Friday, September 10, 2010

Drawing On the Past and Dreams and Such

Diving into deep dark water. That was last night's dream. Searching for something. Like an archeological excavation. Searching for some piece of history. My history? Perhaps. Or maybe some history beyond myself. I don’t know yet. Before anything is found I’m standing at another excavation site. Or soon to be excavation site, because I’m pretty sure I’m the first person to see it.

It is huge and looks like it used to be a tunnel of some sort. White brick and cylindrical. It was built in a ditch at the base of a mountain in a desert. I tried to draw it. I didn’t get the scale quite right. Or the perspective. It’s been a long time since I’ve drawn something from memory rather than by sight.

I used to draw all the time.

At the end of the dream one of my fellow explorers gave birth to twins. A boy and a girl. The person I was with when I was told decided she could give them up and let the mother have them. I’m not sure what that means.

But I think I should try to draw some part of my dreams from now on.





Thursday, September 9, 2010

Pigtails

Today, while I was minding my own business in the Safeway and trying hard to think of things I needed that weren’t too heavy or too big to carry back on foot along the river walk, a man walked past me pushing his cart and said, “I like your mini pigtails.” This prompted me to look up in surprise and accidentally make eye contact, which I usually try to avoid while in the Safeway. He was creepy.
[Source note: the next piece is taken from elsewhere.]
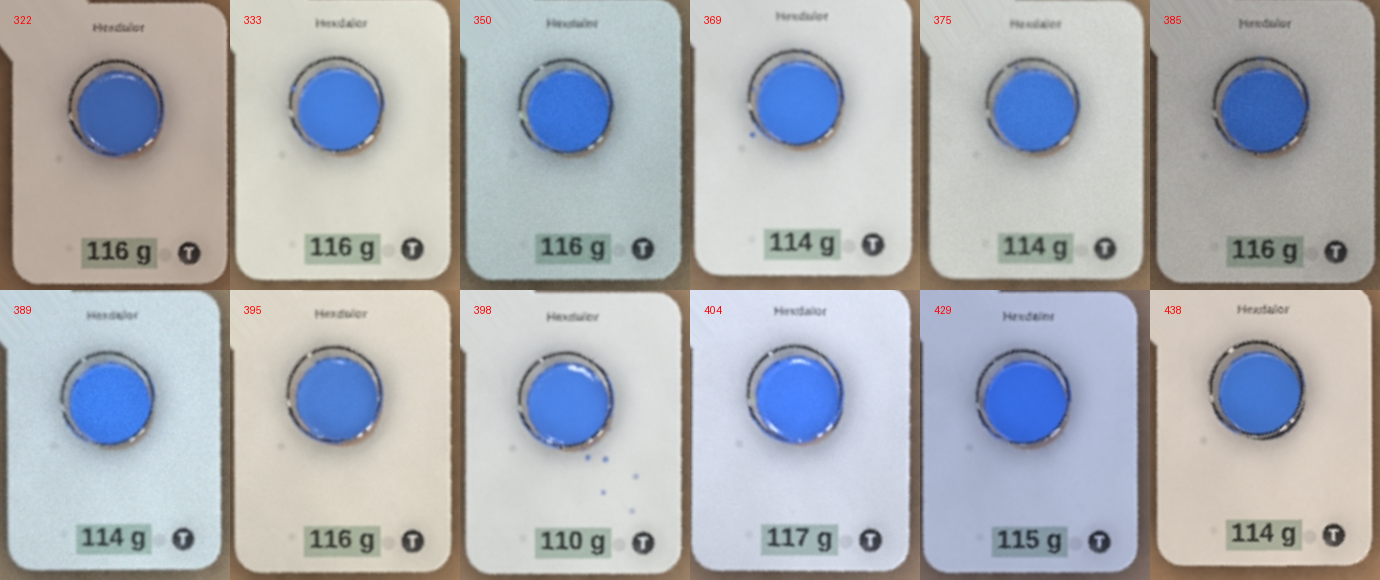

And I’m sure I did a stellar job of hiding the panic from my eyes while saying a quick thank you. But then it was over and I remembered that I wanted to get won ton wrappers.

And just like that my mind switched gears.

I am constantly amazed at my capacity to instantly forget some things. I am equally amazed at my capacity to retain other things in agonizing detail. I won’t go into these agonizing details. Some of them are horrific and some of them are just stupid and some of them hold the cryptic key to my sanity.

Now if I could just decipher them.

Wednesday, September 8, 2010

Change of Scenery

My roommate Cawby-Ku and I have recently begun rearranging our house. We realized that we were not making art like we had planned and blamed this partly on the fact that all our art-making stuff was in our basement “studio”. It’s easy to ignore things in the basement. So we are going to experiment with a new, hopefully better, use of our space.

Today I moved my bed down into what once was the dining room. And after some clever maneuvering, and with the help of my friend Tobias, I have begun to create a studio space out of the old living room. Essentially I have a mini two-room apartment that is connected to the kitchen. And I still have access to the awesome claw foot tub upstairs. And our new television room is stupidly cute and cozy. Cawby-Ku is keeping her bedroom where it is and will be turning my old room into her studio. Hurrah! She’s close to her artwork and I’m close to mine!

And my aging dogs won’t have to climb the stairs a bazillion times a day. I think it’s going to work out well for all of us. Even the cat seems to be okay, although with him I’m always on the look out for signs of emotional trauma.

So here I am about to begin my first night in my new room. One dog is already asleep on my legs. The other keeps looking at me with confusion in his eyes, because he clearly doesn’t remember anything that’s happened today. And the cat has already succeeded in tearing down the curtains I so carefully push-pinned over the archway between my bedroom and the studio.

The space feels good and I’m hoping that somehow I can absorb some of this good feeling through my pores while I sleep. I feel like I’ve been making some progress towards recognizing my own unique idiosyncrasies and I can’t help but think of this space as both a reward and a catalyst.

I still feel crazy though.

And I can’t quite shake the old feeling that I’m being a bother to some people.

Tuesday, September 7, 2010

Collaborative Art at its Finest

This is what I drew on my snazzy new phone yesterday.

This is what my roommate did with the picture on her even snazzier phone.

I foresee great artistic advancements in our future.